SONUÇ:Yukarıda (1) numaralı bentte açıklanan nedenlerle, davalı S.. S.. vekilinin sair temyiz itirazlarının reddine; (2) numaralı bentte açıklanan nedenlerle, davalı S.. S.. vekilinin temyiz itirazlarının kabulüyle hükmün BOZULMASINA, peşin alınan harcın istek halinde temyiz eden davalı S.. S..’e geri verilmesine 25.12.2014 tarihinde üye A.Orhan’ın karşı oyu ve oyçokluğuyla karar verildi.

KARŞI OY
Dava, trafik kazası sonucunda ölüm nedeniyle yoksun kalınan destek tazminatına ilişkindir. Mahkemece, ceza davası ve eldeki davada alınan kusur raporuna göre davanın kısmen kabulüne karar verilmiş, Daire çoğunluğu kararın müteselsil sorumluluk açısından doğru olduğu, ancak; iç ilişkide (rücu davasında) kesin delil olmamakla birlikte güçlü delil olacağı bu nedenle de eldeki davada kusur durumunun kesin olarak belirlenmesi gerektiğine işaretle yerel mahkeme kararı bozulmuştur.

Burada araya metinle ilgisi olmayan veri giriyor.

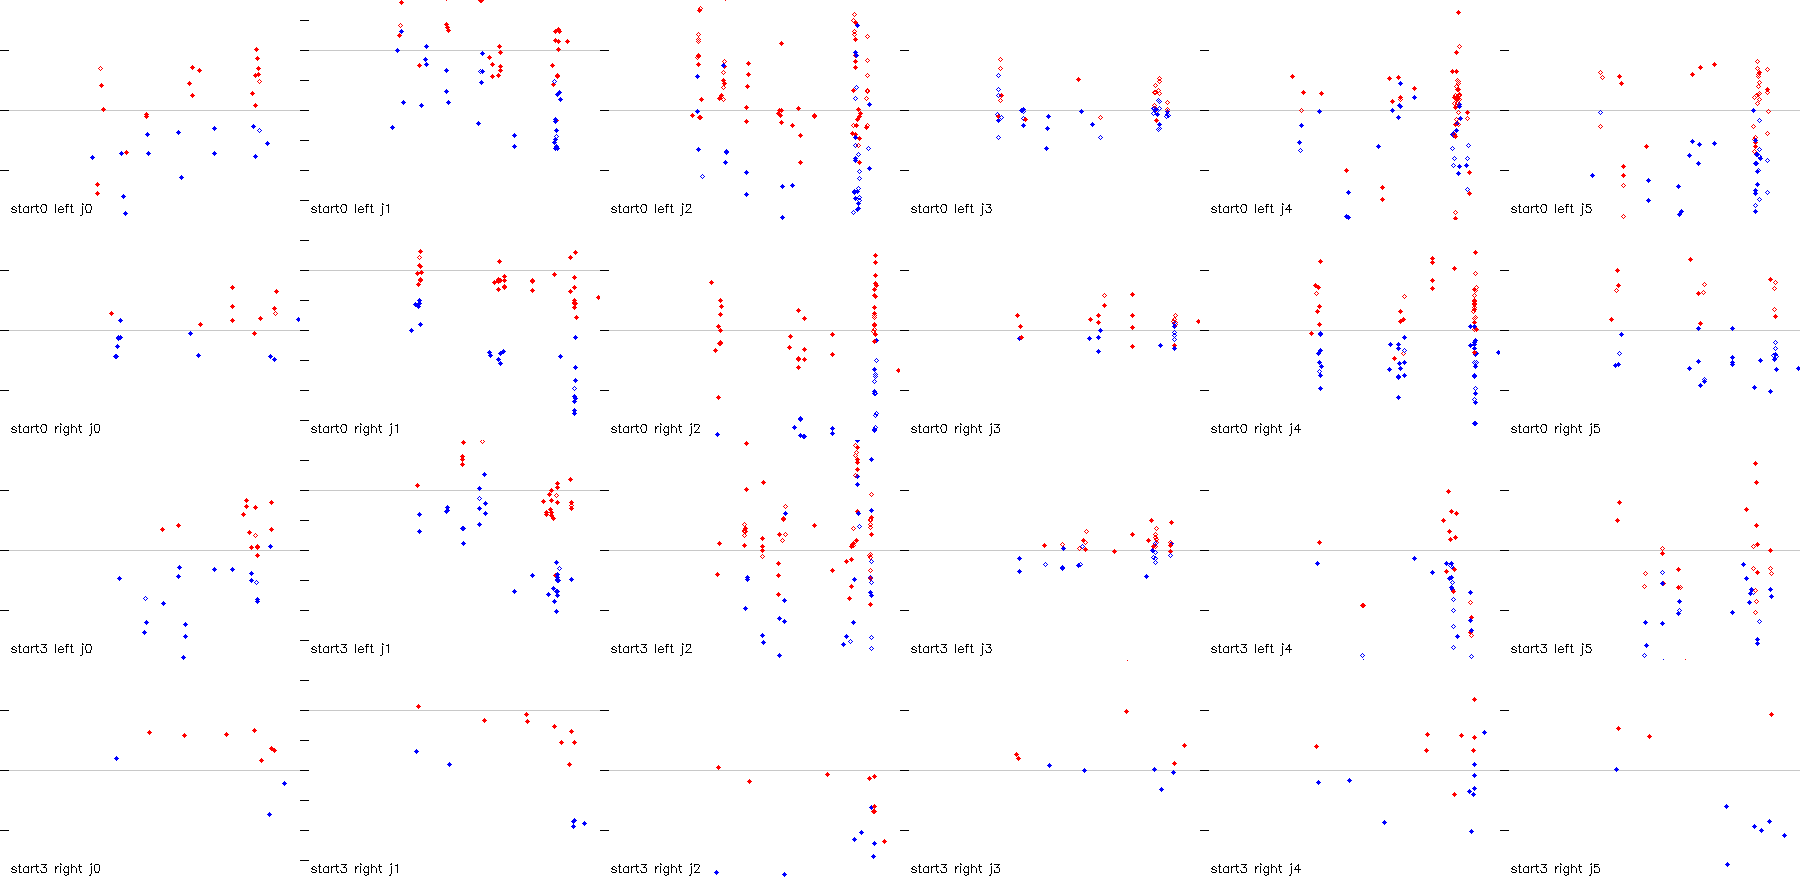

Bir dava sonucunda verilen karar ancak o davanın tarafları açısından kesin hüküm oluşturur. Taraf olmayanlar için bağlayıcılığı bulunmadığı gibi güçlü delil de oluşturmaz. Eğer davalı bu davadaki kusur oranının belirlenenden daha az olduğunu, 3.kişinin de bir miktar kusuru bulunduğunu iddia ediyor ise, bu iddia davacının tam tazminatı müteselsil sorumlu ve olayda az da olsa kusuru bulunan davalıdan istemesi mümkündür. Zararın tamamını ödeyen davalı, 3.kişinin kusurunun varlığını ancak açacağı rücu davasında iddia ve ispat etme özgürlüğüne sahiptir. Davalının 3.kişiye karşı ileri sürebileceği iddia ve savunma davacının zararının geç tazminine neden olmamalıdır. Bu husus aynı zamanda yargılamanın çabukluğu ilkesinin gereğidir.
O halde mahkeme kararının onanması yerine bozulması görüşüne katılmıyorum.